Ode to the Red Bird Who Slams Into our Window
1
Once our west windows stood tranquil, unruffled, and clear.
The living room within served as a place of rest,
Where I could hear
My mind, rejuvenate through every test.
It was a place to dream, to meet good cheer.
Times have changed. Our home’s no longer calm.
The peace has passed;
Turmoil has amassed.
My contemplative space has lost its inspirational balm.
2
One ordinary early morning,
Near the windows, in my comfy chair,
With some now unremembered thought just forming,
I was startled by events, then most rare.
A clumsy-sounding bang
From outside the windows rang.
The indoor-cat who at my feet lay sleeping on her back
Shot to a shelf, ready to attack.
Uncertain of what had just occurred,
The cat and I peered outside and saw a bird.

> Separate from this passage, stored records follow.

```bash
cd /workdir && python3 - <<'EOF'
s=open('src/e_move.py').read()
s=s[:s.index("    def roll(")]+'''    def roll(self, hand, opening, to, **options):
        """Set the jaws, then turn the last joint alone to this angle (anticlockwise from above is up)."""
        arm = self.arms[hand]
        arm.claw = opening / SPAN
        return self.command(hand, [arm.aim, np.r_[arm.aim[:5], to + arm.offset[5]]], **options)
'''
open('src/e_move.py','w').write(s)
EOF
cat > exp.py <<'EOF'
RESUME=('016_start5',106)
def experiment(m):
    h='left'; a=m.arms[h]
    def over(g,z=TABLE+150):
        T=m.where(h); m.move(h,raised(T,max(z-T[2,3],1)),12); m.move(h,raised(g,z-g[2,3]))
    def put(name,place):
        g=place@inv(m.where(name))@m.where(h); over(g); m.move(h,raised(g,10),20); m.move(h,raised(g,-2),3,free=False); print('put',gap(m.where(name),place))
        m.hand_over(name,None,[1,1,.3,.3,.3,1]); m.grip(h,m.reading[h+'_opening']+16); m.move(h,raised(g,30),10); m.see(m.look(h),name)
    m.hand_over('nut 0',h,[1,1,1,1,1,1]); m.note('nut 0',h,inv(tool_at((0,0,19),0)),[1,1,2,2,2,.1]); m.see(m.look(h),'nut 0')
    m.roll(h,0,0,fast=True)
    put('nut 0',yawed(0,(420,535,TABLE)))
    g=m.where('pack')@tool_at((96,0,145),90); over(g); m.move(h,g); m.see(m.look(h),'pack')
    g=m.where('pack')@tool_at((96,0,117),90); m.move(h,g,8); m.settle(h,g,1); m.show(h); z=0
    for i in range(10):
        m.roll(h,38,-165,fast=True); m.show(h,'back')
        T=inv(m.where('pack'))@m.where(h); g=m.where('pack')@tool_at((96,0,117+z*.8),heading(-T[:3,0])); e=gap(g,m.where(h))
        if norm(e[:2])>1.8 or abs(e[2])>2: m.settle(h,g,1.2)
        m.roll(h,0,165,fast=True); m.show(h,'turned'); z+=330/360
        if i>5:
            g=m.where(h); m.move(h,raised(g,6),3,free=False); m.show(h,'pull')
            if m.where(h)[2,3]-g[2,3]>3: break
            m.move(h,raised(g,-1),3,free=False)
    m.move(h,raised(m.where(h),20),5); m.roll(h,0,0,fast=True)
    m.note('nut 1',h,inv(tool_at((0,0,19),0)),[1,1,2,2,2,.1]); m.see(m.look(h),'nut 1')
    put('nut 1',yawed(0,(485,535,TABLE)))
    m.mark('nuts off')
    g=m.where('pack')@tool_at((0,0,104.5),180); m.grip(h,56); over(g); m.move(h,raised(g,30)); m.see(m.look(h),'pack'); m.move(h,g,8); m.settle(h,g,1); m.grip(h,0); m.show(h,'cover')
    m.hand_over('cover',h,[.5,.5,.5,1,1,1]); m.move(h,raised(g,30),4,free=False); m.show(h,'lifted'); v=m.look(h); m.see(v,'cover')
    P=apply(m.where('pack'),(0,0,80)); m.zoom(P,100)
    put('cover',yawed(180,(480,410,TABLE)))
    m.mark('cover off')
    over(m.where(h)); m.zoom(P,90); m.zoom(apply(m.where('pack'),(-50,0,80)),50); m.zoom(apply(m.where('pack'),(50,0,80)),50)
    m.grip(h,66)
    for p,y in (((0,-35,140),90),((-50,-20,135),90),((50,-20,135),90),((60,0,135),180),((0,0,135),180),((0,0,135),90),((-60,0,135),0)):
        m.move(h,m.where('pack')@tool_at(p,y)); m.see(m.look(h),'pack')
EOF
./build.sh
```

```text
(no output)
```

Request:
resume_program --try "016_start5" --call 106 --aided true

Still, the bird lay upon the ground,
An unmoving lump of red,
And I, I was sad to see such beauty downed;
The cardinal, stopped in flight, there was lying dead.
The cat, crouched above me on her perch,
So suddenly awake, prepared to lurch
Through the window glass,
Mostly to prove that she was fast.
I sighed and retreated toward my day.
Cat tensed. And resurrected bird flew away.
3
Oh, how I wish this story had a happy end,
But, alas, it does not—
I’m constantly reminded what unsettling onslaught it has brought.
The red bird, revived from death, flutters again.
He hates his glassy apparition. He’s obviously confused.
He slams himself into the pane. He must be feeling bruised.
His continued crashing leaves me unamused.
The place that once was my paradise of peace
Now reveals self-inflicted torture without cease.
My bedroom is above it, and every morn when cat and I awake,
We hear the bird-song and smack. How long will this dying take?
He castigates himself unyieldingly.
He serenades his own reflection unabashedly.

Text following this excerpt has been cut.